Du sitzt neben mir, ein Glas mit hausgemachter Limonade in
der Hand. „Sag mal, heute ist doch Karfreitag“ – „Ja“ – „Ich erinnere mich, als
Kind war das ein furchtbar schwermütiger Tag. Man durfte nichts Leckeres
trinken, nichts Lustiges machen, alles war geschlossen, selbst die Musik im
Radio war getragen und Trauer, Trauer, Trauer.“
„Stimmt“, sage ich, „früher war das immer Hardcore-Depri.
Verordnete Trübsal, ein wichtiger Tag in der Abarbeitung des Gefühlskanons nach
Spaß und Freude zu Karneval.“ – „Genau!“, rufst du, „Karneval als Gegengewicht,
als ausgelassenes Feiern, als ultimativer Spaß.“
Du nimmst einen Schluck, ich laufe zum Vorrat mit den
Salzstangen. Wenn man die Fastenzeit schon ausklingen lässt, dann richtig.
Nach kurzer Pause legst du nach: „Karneval war aber auch
schon immer eine Gelegenheit für Kennenlernen, für Bekanntschaften, für
Fremdgehen. Wie viele One-night-stands gab es da, meine Freundinnen haben es ja
nie zugegeben, aber da lief schon einiges.“
„Im Gegensatz zu Karfreitag, oder?“ - „Eigentlich wäre ja jetzt Gelegenheit, da
Restaurants geschlossen haben und viele Gläubige die Ohren hängen lassen – das
ist doch der perfekte Moment, um mal gegenzuhalten und den Tod fröhlich zu
feiern.“
Ich bin nur einen kurzen Moment überrascht, dann denke ich
an die Feiern in anderen Ländern. Beispielsweise kennen die Mexikaner einen Tag
der Toten (Dia de los muertos), in
seiner Ausprägung durchaus verwandt mit unserem Karneval.
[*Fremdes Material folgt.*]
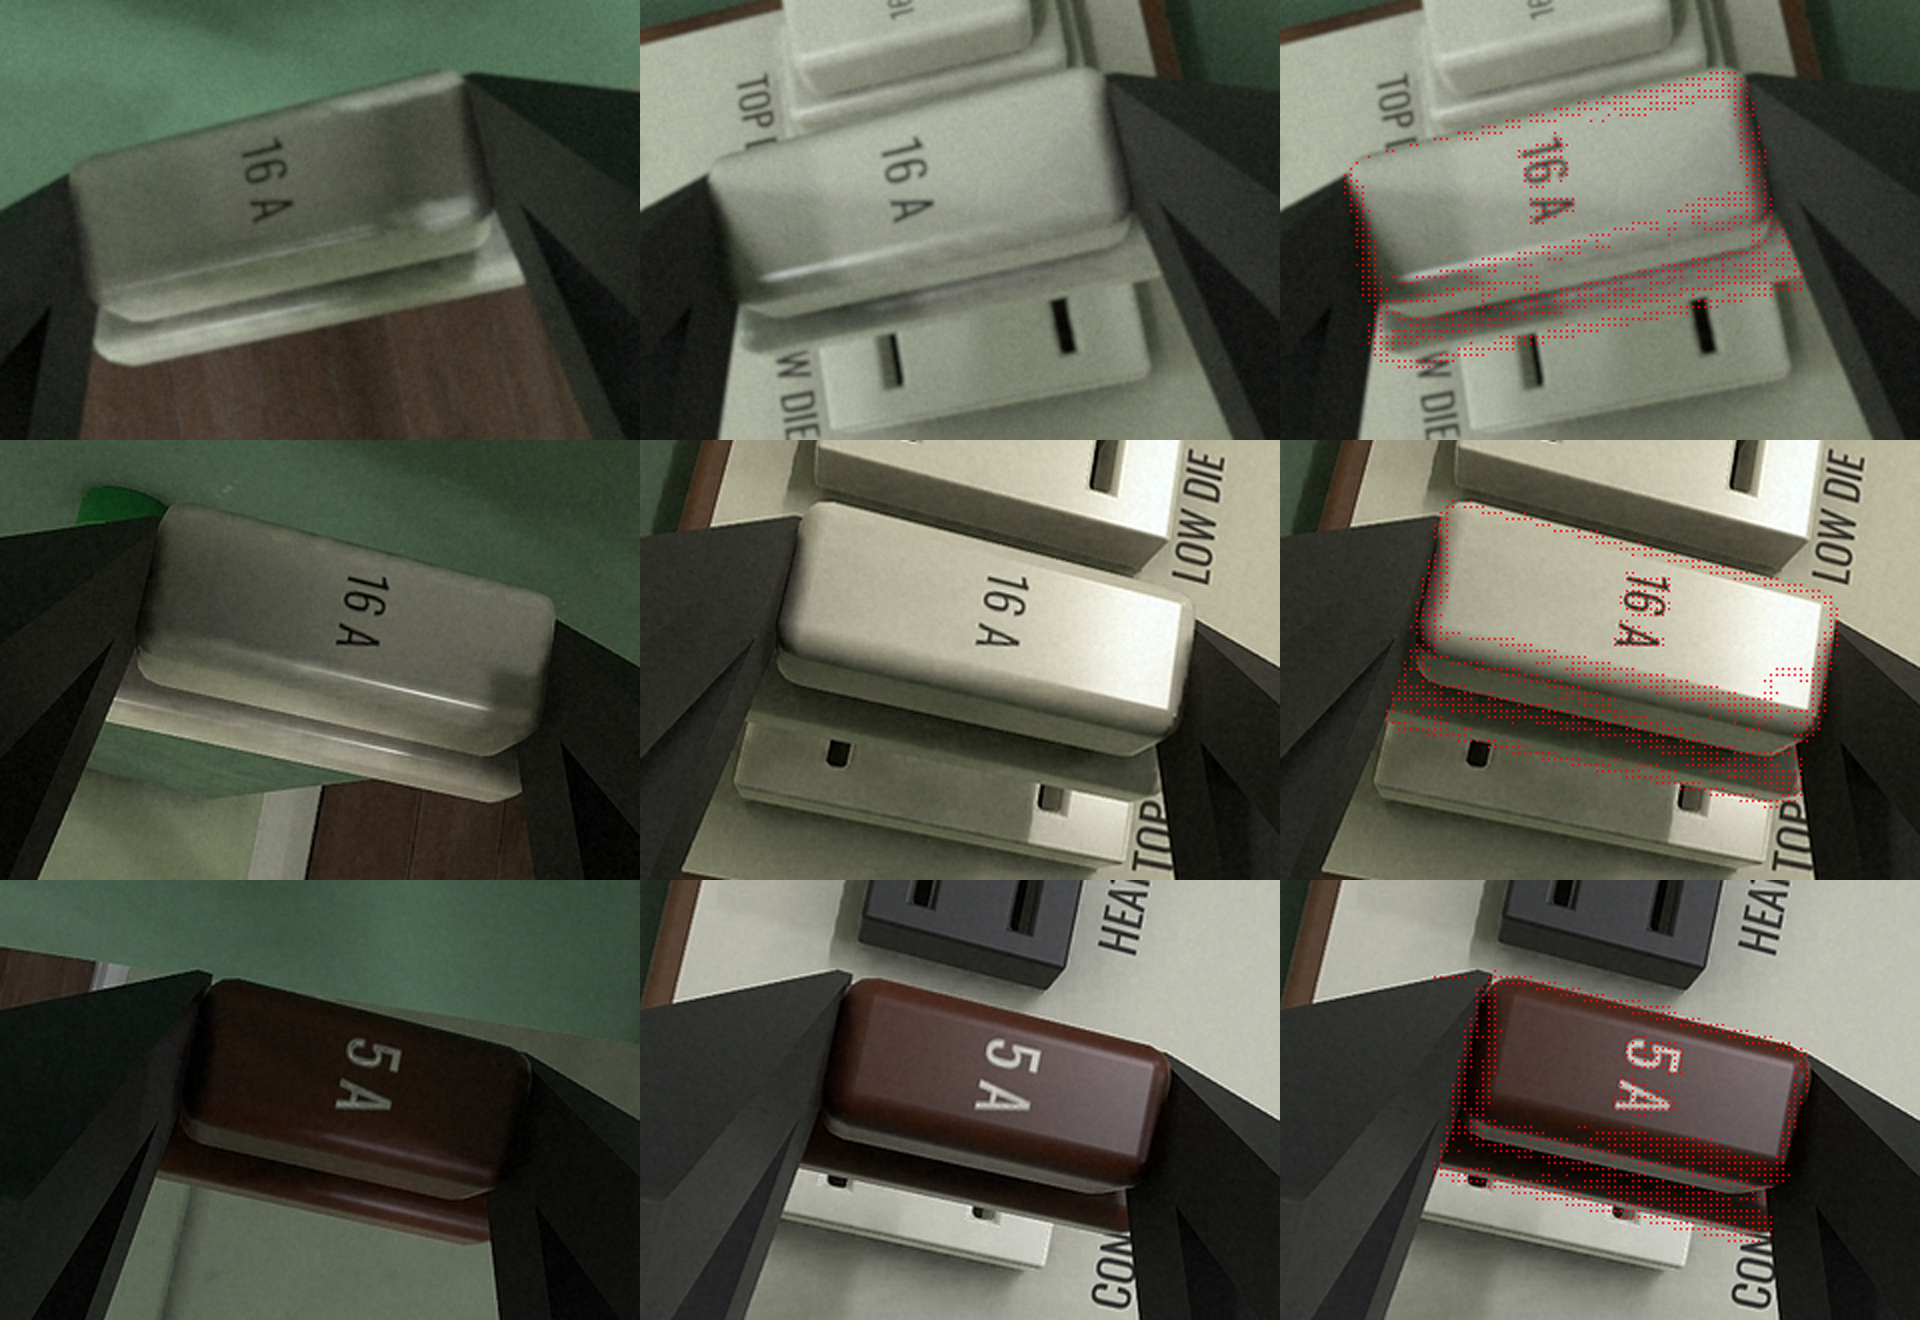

„Mein Gott, ja. Was für ein positives Signal geht davon aus,
wenn man nicht den Kopf hängen lässt, sondern den Verstorbenen seine Achtung
und seinen Respekt zollt. Irgendwie haben sie es ja schließlich geschafft.“
„Ich weiß nicht so recht. Wie könnte man ‚geschafft‘
verstehen? Als ob es eine Leistung wäre, das Leben hinter sich gebracht zu
haben. Oder noch mal im Sinne von Karfreitag: Auch wenn immer davon die Rede
ist, dass sich Jesus aus freiem Willen dem Leiden unterwarf – hätte er nicht
gerne noch ein Weilchen weitergemacht und lebendig seinen Mitmenschen
gegenübergestanden?“
Da ist was dran und auch das Trauern um den Verlust ist ja
grundsätzlich nachvollziehbar. Aber andererseits könnte man auch die
Dankbarkeit in den Mittelpunkt stellen. Und den Tod nur im Sinne des Lebens auf
der Erde als final sehen.
Eine Weile sitzen wir schweigend nebeneinander. In Gedanken
versunken beschäftigen wir uns mit den Veränderungen im Leben. Ein Mensch geht,
vielleicht zieht er nur weg, oder er will nichts mehr mit uns zu tun haben.
Oder er stirbt. „Trauer“, sage ich zu dir, „Trauer gibt es in so vielen
Situationen. Ob nun bei Jesus oder in unserem persönlichen Alltag. Wir müssen
mit Verlusten klarkommen, das ist Bestandteil unseres Lebens.“ – „Absolut
richtig. Und gerade deshalb finde ich es so wichtig, die Stunden vor Ostern mal
über Trauerarbeit nachzudenken. Ich glaube es ist nicht richtig, Trauer
automatisch mit Depression und Niedergeschlagenheit zu verbinden. Das leben uns
manche Völker ja deutlich vor. Was aber andererseits nicht heißt, dass man das
Abschiednehmen ignoriert.“
Es dämmert. „Zeit, ins Bett zu gehen“, sage ich zu dir, und
weiter: „Die Kunst besteht auch hier darin, ein Gleichgewicht zu halten.
Mitfühlen ohne sich runterziehen zu lassen. Den Weggang eines Menschen als
Möglichkeit zu sehen, neue Personen kennenzulernen, die vermeintliche Lücke zu
schließen.“ Und während wir die Gläser in die Spülmaschine räumen läuft das
Gespräch langsam seinem abendlichen Ende entgegen. Irgendwie eine Form des
täglichen Karfreitags der Gespräche und Gedankenreisen.